PCRM management failing again..

 

Rescue Mission denies participation by individuals with need of mental health medications.

The former Director of women’s programs at the PCRM who is now running the successful Titus 2 program for women became aware of the PCRM rescue mission’s recent decision to not longer accept individuals into the Rescue Mission or Bethal Village programs. One need not be a mental health expert to understand that a large percentage of those in our community that have found themselves in need of services, have come to that point due to a variety of mental health issues. For an organization who’s very motto is to “seek the least, the last and the lost”, something as simple as recognizing the importance of industry established protocol for assisting those with mental health issues should be a most basic function within their organization. This is another sign of the fact that the PCRM is clueless as to how to offer solutions to our communities needy.

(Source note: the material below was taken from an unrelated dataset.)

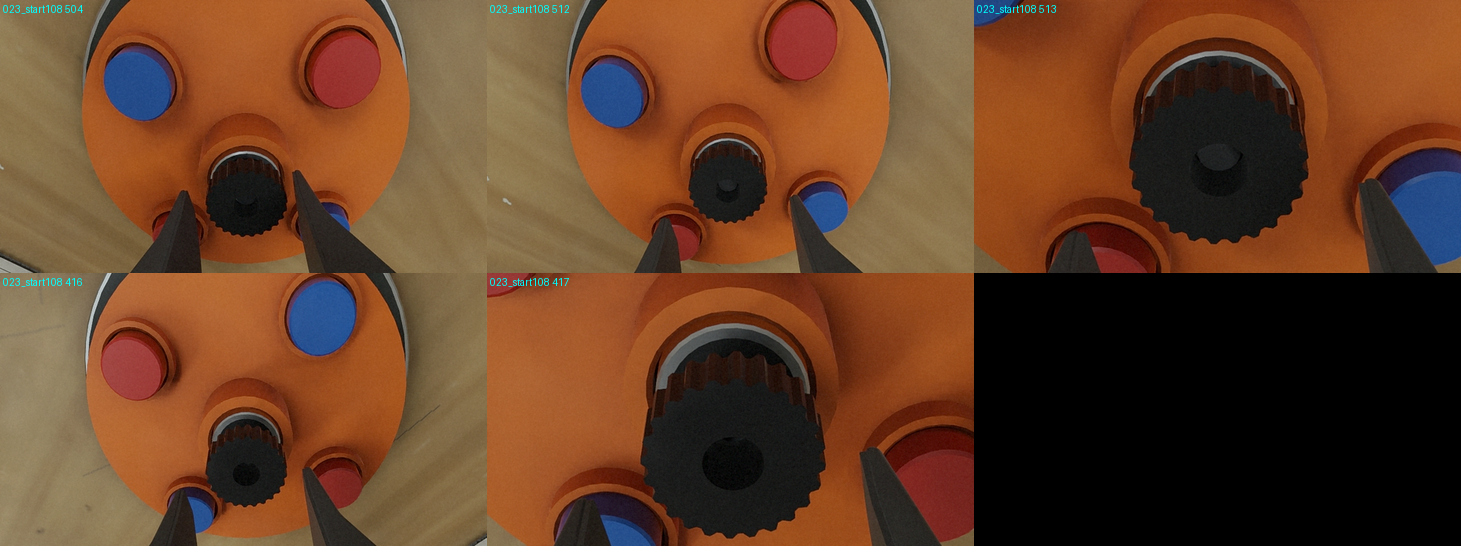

Below are comments that have been made by the former director of the women’s programs at the PCRM on her personal Facebook page:

The situation of the young lady being dismissed from Bethel Village because of being prescribed an SSRI medication for depression has been resolved by her acceptance at Titus 2’s residence. She will be admitted tomorrow. It was that situation that prompted my challenge here and elsewhere of PCRM/BV’s new policy of no “mind-altering brain pills”, as they reportedly put it. Obviously, there will likely be many more such individuals….men and women alike….seeking help in the weeks and months ahead. Sadly, there are too few accessible beds in our community for those seeking substance abuse recovery with dual diagnoses of depression and empty pockets. We need recovery professionals who understand and are willing to work with mental healthcare specialists to address the dual diagnosed depression/SA clients in our community. We also need to address the others needing recovery with even more complex mental health challenges. It seems the time may be right for some partnerships that actually address these issues holistically and with a multi-discipline perspective that includes all available community resources.

 

Irony of ironies that is duly noted:
Last March 7th-April 7th I was put on paid leave while the administration of PCRM “investigated” students’ charges that I failed to provide their medications to them which, by the way was not on my list of duties but was the responsibility of others. PCRMs newly “discovered” medication policy, of which I had never been apprised, was used to suggest that I was denying people their right to be treated for various medical conditions. I was acquitted of the charges (that were mostly trumped up by disgruntled individuals who disliked being disciplined or held accountable) and was returned to duty without even a reprimand in my file. And even though the Board affirmed that I had been productive and responsible in my leadership at BV, they left the decision of whether or not to retain me in employment to the executive director, who it appeared had determined after the first few weeks of his arrival to remove me any way that he could.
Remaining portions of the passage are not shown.